Given the challenges of linking corporate social responsibility and shareholder value, we do not have a proven method based in predictive logic for quantifying the impacts of risk-reducing CSR activities. This is especially true when considering reputation risk. There are, however, many cases that highlight how a company’s bad CSR practices negatively affect reputation. In the case of BP and the 2010 Deepwater Horizon oil rig explosion and spill, for example, there was a clear direct reduction in cash flow due to the cleanup and the legal expenses associated with the spill. The consumer boycotts and the damage to reputation also acted to indirectly reduce cash flow via lost revenues. In these instances the impact of poor corporate citizenship on shareholder value is both direct and indirect.

The final way that finance educators can help students develop their predictive logic assessment of SEERS activities is by including materials that may not emphasize the shareholder value connection quantitatively but that simply revolve around companies selling environmentally friendly products and services. For example, the topic of venture capital funding is popular with students, and using a green company for financial discussion can indirectly raise SEERS awareness with no loss of financial rigor.

Conclusion

The topic of SEERS should not generate anxiety or fear for finance educators. By using predictive logic and proven analytical tools with which we are already comfortable, SEERS and the existing tenets of finance can coexist with little conflict. The clearest connection between social and environmental initiatives and shareholder value are activities that directly increase cash flow.
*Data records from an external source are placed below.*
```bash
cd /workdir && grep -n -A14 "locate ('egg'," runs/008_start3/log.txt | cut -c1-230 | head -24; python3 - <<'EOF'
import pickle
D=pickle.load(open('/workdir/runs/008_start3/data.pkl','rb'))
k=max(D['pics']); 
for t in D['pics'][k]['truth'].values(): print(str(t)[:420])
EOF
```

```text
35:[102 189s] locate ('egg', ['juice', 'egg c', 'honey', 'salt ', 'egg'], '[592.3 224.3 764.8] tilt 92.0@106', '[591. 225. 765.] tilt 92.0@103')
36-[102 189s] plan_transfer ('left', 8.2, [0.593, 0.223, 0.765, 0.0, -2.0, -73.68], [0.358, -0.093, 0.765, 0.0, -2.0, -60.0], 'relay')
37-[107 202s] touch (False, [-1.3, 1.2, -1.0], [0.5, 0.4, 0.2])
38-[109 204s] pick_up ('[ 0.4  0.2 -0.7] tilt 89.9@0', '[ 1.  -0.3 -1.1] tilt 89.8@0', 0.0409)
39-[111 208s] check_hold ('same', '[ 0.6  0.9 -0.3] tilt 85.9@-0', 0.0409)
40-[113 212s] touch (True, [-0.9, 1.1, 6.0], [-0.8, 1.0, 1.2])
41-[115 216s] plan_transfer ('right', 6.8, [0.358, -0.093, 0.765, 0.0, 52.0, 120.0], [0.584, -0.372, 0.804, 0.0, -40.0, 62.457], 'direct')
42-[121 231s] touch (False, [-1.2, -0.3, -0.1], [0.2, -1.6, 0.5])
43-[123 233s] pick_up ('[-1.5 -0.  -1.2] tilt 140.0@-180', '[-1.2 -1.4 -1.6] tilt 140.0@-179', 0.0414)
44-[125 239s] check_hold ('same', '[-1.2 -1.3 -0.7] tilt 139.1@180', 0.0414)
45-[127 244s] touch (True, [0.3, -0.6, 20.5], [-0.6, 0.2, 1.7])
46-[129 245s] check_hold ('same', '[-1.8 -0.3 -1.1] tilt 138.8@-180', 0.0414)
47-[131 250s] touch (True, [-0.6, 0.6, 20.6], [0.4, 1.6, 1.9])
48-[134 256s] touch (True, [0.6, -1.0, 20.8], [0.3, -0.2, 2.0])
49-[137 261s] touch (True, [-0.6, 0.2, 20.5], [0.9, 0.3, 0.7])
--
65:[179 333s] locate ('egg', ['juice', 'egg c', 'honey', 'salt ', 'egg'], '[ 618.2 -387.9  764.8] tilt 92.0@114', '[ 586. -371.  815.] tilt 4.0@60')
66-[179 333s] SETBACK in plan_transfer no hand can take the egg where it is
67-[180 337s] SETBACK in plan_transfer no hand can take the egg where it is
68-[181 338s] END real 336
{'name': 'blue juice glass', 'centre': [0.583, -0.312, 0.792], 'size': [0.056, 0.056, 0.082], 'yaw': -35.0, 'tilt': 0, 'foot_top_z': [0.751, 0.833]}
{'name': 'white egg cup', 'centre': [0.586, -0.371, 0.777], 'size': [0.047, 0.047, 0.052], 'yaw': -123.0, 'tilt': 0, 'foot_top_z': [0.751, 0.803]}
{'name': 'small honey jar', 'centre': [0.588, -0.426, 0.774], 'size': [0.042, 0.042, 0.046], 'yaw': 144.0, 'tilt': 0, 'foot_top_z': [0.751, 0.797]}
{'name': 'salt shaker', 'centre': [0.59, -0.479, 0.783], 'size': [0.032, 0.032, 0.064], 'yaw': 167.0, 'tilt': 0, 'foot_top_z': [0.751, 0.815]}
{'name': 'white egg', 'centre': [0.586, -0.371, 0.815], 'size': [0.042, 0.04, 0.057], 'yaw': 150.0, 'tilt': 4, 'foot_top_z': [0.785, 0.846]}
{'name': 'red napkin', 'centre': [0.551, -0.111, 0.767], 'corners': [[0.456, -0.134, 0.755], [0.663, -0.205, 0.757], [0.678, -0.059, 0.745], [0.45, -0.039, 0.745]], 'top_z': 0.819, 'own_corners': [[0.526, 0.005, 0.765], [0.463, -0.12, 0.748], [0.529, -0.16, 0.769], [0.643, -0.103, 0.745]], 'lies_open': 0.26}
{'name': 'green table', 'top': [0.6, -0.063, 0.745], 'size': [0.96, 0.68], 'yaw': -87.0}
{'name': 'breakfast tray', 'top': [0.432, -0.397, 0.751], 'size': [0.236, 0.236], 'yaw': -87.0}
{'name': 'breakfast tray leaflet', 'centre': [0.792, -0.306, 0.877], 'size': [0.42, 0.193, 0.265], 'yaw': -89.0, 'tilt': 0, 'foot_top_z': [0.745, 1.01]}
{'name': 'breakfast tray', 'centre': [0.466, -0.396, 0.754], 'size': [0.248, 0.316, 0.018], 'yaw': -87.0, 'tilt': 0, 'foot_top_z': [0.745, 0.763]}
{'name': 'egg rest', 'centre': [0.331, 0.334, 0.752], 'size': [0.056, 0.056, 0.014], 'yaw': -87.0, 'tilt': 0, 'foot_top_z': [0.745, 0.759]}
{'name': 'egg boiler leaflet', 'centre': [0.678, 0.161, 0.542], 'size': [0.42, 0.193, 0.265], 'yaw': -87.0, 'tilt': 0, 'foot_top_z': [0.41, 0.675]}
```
There are numerous SEERS initiatives that reduce costs and increase revenues, and for these we can easily estimate their impact on corporate financial performance and shareholder value. By evaluating social and environmental investments in the same way we analyze other investments, we provide a rigorous financial assessment of the costs and the benefits of SEERS activities. Nonetheless we recognize that other aspects of SEERS are more difficult to connect to value creation. This is because their impact on a firm’s cash flow—which ultimately is a key determinant of value—is less clear. For these SEERS activities, companies may need to postpone their adoption until there is more certainty around the financial implication and the impact on shareholder value.

When we discuss social and environmental issues and their economic impact in a free market, we believe that there will always be inherent tensions among these three dimensions. By subjecting the most extreme viewpoints—that is, that all SEERS activities are either universally good or bad—to a modicum of scrutiny and analysis, we can foster a fruitful and enlightening discussion and produce students who better understand how SEERS connects to shareholder value. These discussions, along with those suggested by our accounting colleagues, can raise awareness of a variety of SEERS issues and their financial implications and produce future entrepreneurial leaders who understand both the tensions and the potential synergies of social, environmental, and economic responsibility and sustainability.